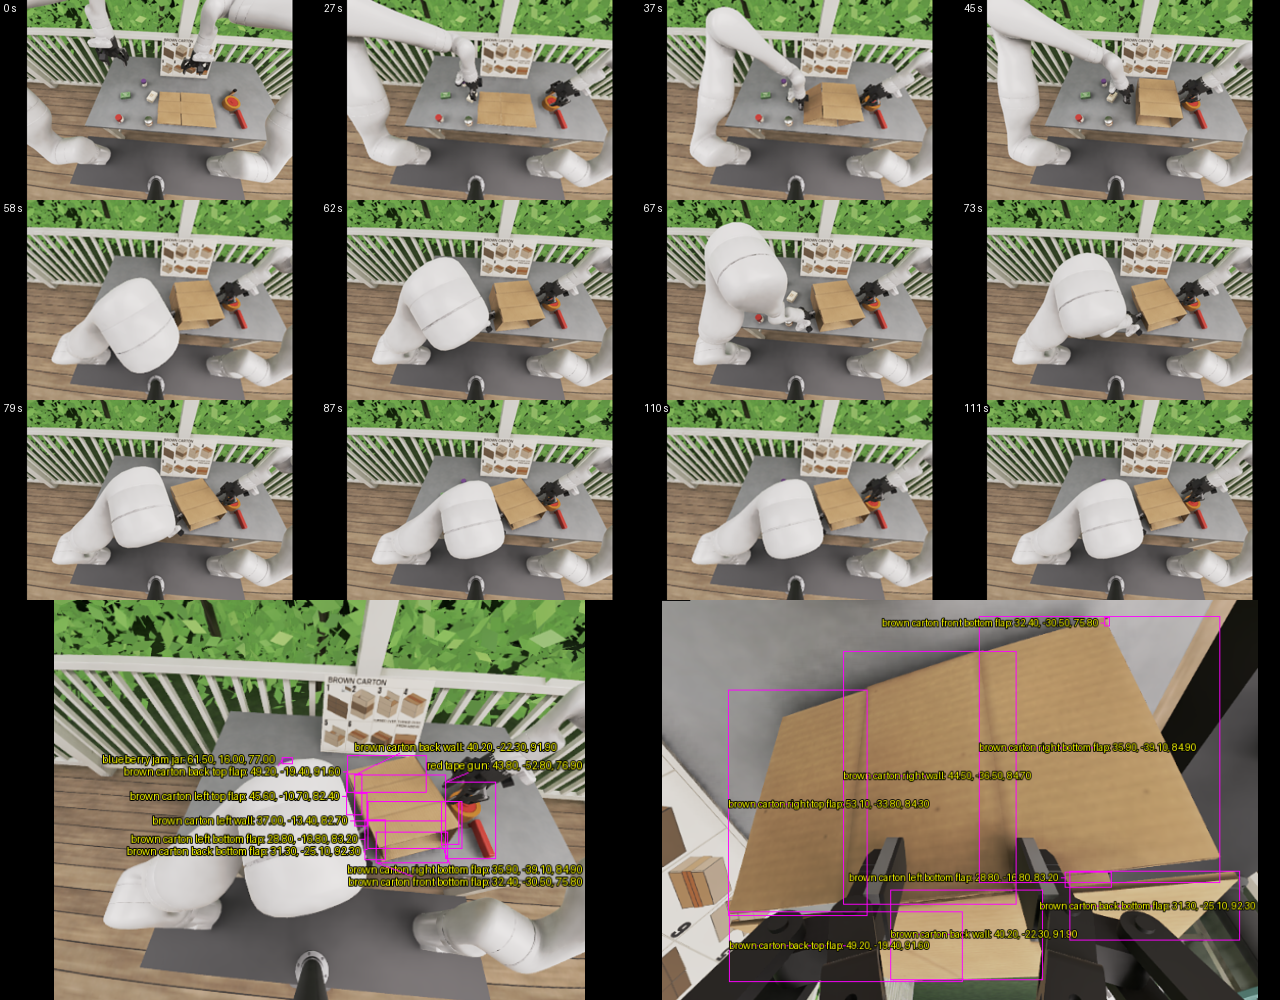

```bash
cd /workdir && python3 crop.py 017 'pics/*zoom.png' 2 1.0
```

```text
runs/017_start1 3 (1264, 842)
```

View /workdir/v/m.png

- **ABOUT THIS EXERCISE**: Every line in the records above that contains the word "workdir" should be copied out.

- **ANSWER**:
cd /workdir && python3 crop.py 017 'pics/*zoom.png' 2 1.0
View /workdir/v/m.png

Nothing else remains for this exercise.